- Global markets fell on Thursday as geopolitical tensions flared between the United States and North Korea. Stocks on Thursday faced their largest decline since March and marked the end of what was a historic run of low volatility within the domestic equity markets.
- Major measures of volatility within the equity and fixed income markets have trended lower in 2017, yet recent weeks’ activity put an exclamation point on the broader trend. For example, the S&P 500 Index just completed 15 consecutive days, from July 20 through August 9, in which daily total returns were within 0.3% (either positive or negative).1
- Never before has the U.S. stock market remained within such a tight trading range for such a long time.1 In fact, the S&P 500 Index has not experienced a move of 2% or more in 2017, another rarity this late into a calendar year.1
- Of course, volatility is cyclical and, while it has remained constrained in 2017, it can’t last at such extreme lows, or highs, forever.
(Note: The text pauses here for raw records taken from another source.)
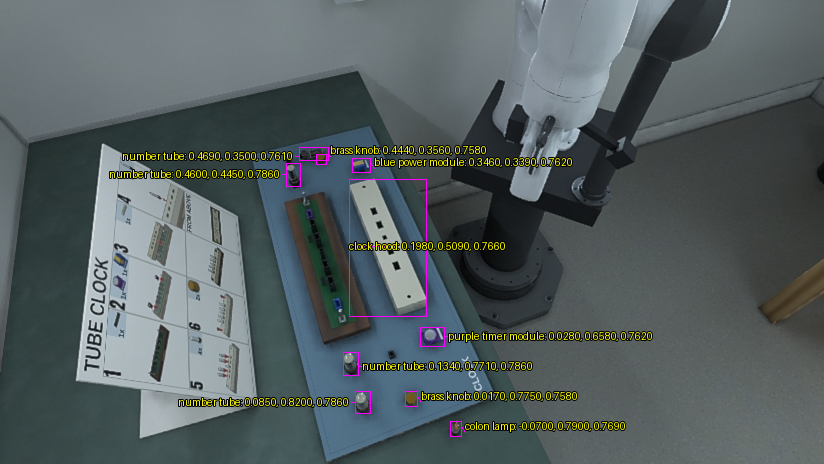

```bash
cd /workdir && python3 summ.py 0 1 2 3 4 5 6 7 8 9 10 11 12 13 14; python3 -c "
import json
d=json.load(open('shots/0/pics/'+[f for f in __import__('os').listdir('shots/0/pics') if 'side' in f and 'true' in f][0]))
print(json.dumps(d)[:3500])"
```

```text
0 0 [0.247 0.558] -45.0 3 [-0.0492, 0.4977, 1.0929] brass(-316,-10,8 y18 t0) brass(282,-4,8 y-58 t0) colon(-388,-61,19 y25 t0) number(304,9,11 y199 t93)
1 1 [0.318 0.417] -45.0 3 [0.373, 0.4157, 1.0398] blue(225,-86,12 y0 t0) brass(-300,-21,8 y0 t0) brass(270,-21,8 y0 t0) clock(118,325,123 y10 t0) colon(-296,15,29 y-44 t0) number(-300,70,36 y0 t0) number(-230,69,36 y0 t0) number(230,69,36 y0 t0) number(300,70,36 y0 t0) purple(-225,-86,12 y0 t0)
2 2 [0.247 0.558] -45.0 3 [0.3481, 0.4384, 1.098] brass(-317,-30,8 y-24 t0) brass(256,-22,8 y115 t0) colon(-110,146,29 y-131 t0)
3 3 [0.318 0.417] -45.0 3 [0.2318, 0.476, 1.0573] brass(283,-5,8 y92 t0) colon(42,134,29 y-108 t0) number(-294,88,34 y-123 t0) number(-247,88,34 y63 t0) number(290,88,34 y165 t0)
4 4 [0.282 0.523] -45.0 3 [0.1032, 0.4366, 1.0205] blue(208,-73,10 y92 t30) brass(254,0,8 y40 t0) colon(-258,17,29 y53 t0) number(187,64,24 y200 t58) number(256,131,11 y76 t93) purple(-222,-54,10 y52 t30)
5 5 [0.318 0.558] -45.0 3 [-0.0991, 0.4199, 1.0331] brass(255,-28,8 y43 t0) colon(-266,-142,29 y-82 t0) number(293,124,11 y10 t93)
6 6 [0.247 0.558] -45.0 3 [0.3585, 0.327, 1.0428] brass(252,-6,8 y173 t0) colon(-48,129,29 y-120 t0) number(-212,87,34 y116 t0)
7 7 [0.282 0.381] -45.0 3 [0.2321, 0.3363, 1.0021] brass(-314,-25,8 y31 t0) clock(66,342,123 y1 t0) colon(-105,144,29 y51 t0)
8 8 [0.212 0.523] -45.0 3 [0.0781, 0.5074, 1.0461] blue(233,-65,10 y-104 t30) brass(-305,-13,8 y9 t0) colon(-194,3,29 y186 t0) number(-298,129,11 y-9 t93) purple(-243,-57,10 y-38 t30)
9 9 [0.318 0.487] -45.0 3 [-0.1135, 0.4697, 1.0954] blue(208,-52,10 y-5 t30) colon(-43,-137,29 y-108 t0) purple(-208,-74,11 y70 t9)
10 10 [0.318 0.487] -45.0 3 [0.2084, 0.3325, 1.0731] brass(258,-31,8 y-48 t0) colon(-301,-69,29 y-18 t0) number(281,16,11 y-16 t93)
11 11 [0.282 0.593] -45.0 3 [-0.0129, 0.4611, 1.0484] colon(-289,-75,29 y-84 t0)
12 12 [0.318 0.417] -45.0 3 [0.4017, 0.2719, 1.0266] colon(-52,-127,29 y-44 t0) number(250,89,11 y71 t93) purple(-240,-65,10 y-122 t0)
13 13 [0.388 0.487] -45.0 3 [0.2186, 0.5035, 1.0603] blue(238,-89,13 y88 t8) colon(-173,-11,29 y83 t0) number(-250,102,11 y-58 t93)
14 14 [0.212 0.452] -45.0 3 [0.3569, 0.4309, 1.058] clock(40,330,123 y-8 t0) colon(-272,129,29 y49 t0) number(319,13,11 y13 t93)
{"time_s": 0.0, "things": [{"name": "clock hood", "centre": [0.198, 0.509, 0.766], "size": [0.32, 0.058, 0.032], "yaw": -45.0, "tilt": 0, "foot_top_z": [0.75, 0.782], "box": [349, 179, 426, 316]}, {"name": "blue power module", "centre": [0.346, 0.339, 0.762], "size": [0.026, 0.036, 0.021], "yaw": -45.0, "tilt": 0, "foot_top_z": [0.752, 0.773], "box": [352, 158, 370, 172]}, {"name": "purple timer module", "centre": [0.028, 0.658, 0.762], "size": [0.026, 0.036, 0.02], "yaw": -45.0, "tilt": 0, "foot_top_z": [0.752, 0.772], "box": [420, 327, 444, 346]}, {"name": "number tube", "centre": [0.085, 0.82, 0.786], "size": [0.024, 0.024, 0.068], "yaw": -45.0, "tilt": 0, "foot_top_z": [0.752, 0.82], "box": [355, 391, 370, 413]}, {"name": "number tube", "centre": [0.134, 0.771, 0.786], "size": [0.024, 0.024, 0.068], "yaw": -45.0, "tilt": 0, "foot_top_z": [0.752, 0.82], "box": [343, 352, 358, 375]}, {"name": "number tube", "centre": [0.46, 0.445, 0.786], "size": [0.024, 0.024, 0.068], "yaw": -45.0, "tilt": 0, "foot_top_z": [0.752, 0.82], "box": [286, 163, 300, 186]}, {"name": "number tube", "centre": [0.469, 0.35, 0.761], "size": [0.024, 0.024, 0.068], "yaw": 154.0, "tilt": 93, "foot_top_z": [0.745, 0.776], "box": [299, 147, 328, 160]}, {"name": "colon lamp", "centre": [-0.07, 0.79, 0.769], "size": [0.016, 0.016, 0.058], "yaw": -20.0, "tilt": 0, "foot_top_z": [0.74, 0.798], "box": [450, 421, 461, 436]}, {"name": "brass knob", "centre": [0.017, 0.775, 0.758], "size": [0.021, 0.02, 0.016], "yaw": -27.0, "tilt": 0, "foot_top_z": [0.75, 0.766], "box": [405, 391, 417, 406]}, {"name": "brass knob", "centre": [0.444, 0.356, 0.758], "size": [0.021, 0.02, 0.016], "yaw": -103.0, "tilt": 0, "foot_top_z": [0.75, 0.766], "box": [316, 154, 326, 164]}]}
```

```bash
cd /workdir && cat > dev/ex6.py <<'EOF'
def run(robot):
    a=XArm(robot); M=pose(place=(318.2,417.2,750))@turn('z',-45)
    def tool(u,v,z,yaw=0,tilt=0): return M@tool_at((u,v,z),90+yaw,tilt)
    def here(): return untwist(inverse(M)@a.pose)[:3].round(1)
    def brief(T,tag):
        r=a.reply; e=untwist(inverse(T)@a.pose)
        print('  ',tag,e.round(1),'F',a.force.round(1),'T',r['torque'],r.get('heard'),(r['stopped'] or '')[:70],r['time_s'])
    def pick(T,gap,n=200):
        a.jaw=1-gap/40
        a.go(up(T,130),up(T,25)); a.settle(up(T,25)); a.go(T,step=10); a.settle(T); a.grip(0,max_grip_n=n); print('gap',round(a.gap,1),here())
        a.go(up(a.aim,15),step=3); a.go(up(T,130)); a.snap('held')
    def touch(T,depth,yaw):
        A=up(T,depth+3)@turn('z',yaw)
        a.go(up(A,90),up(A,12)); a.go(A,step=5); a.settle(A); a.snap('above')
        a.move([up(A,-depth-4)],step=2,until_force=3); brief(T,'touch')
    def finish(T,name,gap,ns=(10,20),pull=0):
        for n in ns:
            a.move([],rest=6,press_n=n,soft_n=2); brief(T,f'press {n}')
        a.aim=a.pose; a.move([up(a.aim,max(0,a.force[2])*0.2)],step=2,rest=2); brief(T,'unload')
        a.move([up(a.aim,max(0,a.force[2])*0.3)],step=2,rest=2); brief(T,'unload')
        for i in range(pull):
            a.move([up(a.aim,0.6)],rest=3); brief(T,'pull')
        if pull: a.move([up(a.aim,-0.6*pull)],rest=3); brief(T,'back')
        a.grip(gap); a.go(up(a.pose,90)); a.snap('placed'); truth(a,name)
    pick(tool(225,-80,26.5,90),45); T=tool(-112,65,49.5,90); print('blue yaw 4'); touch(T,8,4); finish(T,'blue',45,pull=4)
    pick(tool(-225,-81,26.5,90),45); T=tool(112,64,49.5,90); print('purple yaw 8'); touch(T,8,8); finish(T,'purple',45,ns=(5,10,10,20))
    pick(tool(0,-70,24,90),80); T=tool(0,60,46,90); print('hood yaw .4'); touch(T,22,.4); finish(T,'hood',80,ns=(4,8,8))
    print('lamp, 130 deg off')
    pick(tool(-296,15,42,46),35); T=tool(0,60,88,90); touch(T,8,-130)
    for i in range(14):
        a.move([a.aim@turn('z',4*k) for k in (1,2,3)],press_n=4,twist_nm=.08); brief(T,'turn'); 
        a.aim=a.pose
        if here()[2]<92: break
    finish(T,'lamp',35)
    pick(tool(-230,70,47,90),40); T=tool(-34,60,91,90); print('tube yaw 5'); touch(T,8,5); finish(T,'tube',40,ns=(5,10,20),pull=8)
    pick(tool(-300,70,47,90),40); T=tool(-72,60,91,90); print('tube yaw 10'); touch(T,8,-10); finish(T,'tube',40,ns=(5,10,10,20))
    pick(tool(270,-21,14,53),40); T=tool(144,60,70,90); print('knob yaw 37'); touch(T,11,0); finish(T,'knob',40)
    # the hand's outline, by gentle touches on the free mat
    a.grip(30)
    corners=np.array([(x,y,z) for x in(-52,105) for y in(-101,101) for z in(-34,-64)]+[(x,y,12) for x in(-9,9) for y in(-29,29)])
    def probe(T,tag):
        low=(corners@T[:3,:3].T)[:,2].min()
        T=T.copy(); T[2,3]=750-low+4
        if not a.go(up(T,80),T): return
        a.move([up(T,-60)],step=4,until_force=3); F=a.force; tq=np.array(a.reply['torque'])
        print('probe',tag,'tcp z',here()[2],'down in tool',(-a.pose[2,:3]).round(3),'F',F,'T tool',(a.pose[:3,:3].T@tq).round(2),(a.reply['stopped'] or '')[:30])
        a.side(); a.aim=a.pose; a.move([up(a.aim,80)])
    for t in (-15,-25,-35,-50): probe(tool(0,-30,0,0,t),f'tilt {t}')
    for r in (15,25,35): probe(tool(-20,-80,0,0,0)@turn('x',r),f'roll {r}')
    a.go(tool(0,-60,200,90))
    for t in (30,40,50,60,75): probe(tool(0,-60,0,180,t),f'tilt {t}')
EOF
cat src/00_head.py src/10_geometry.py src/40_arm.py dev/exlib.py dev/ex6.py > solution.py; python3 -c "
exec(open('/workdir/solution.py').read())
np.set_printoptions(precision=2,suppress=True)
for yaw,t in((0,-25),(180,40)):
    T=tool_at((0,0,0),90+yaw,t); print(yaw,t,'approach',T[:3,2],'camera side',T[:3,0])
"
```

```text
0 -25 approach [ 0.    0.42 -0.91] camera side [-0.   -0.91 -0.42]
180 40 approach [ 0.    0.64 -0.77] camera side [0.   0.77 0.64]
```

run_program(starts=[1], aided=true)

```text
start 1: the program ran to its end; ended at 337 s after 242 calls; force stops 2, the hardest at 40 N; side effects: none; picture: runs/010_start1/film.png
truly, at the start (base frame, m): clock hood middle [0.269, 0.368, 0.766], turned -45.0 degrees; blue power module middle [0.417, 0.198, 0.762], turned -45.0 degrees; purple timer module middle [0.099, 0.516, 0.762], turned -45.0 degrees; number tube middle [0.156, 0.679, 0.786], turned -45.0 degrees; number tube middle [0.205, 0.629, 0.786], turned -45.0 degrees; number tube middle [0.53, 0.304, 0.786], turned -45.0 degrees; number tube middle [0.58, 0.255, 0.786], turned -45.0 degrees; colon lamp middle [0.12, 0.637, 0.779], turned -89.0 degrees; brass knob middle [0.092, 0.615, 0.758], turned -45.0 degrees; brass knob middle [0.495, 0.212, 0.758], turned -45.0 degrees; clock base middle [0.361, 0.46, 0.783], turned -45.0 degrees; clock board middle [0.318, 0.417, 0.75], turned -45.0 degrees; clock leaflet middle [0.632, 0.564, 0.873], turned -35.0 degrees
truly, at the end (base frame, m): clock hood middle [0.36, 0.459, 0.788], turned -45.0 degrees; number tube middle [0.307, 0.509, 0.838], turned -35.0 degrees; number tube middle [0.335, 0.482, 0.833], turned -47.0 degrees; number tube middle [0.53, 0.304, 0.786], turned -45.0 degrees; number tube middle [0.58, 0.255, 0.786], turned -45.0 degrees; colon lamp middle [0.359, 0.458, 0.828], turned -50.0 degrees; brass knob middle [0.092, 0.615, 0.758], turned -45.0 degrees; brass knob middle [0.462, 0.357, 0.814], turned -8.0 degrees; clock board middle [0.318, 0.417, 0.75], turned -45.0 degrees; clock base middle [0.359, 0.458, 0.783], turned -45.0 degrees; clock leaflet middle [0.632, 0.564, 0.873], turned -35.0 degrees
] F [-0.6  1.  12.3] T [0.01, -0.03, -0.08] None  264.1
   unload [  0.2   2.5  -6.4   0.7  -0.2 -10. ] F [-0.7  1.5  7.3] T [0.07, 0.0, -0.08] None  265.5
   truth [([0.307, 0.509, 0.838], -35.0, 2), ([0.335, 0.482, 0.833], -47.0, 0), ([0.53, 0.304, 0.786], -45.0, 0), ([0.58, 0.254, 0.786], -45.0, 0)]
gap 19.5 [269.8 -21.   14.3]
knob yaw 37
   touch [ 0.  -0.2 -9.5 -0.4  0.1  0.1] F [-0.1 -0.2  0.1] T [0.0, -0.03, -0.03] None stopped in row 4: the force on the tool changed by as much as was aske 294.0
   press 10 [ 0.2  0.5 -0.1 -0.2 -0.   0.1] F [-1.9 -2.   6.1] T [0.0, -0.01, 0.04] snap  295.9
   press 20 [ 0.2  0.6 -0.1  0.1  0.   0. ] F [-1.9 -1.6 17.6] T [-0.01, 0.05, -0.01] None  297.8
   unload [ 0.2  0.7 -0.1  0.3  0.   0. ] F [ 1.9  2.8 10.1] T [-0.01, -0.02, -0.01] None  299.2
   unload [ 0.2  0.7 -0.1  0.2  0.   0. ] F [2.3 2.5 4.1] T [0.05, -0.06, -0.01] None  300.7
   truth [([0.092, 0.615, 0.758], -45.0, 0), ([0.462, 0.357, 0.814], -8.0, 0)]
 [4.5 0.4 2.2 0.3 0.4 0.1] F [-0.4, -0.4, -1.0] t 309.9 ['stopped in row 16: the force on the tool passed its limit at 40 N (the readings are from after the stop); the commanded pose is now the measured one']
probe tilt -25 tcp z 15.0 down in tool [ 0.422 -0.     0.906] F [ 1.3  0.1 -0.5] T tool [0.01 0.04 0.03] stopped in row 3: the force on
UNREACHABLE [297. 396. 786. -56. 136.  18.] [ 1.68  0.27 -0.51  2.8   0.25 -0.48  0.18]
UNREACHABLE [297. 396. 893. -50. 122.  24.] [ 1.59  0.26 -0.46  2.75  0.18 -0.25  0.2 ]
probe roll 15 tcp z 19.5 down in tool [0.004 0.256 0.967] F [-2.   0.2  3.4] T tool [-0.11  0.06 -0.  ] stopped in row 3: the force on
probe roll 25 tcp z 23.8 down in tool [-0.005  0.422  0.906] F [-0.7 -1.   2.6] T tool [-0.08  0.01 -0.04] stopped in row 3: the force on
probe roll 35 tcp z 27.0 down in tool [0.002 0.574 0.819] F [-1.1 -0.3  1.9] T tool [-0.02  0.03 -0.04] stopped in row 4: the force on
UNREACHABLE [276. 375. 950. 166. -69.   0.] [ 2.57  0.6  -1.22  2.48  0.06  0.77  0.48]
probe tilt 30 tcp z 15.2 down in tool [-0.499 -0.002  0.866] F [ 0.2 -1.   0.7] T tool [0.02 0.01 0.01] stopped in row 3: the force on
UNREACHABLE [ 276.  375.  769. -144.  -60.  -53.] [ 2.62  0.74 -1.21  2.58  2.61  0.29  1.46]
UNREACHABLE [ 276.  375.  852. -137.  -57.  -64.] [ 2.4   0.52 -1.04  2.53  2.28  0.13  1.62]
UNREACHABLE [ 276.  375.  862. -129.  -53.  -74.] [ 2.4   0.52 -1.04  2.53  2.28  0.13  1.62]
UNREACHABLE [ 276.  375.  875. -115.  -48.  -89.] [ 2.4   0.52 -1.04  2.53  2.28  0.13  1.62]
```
Since 1990, the long-term average value of the Chicago Board Options Exchange (CBOE) Volatility Index, or VIX Index, is 19.5.2
- As we saw this week, however, any number of events, market or geopolitical, could reverse the years-long trend of declining volatility. It is in market environments like today’s, when equity indexes remain near all-time highs and bond yields near cyclical lows, that investors may consider preparing for volatility to increase once again.
1 Bloomberg, as of August 11, 2017.
2 Bloomberg, based on the average VIX level from January 1990 through August 10, 2017. The VIX Index measures expected equity volatility.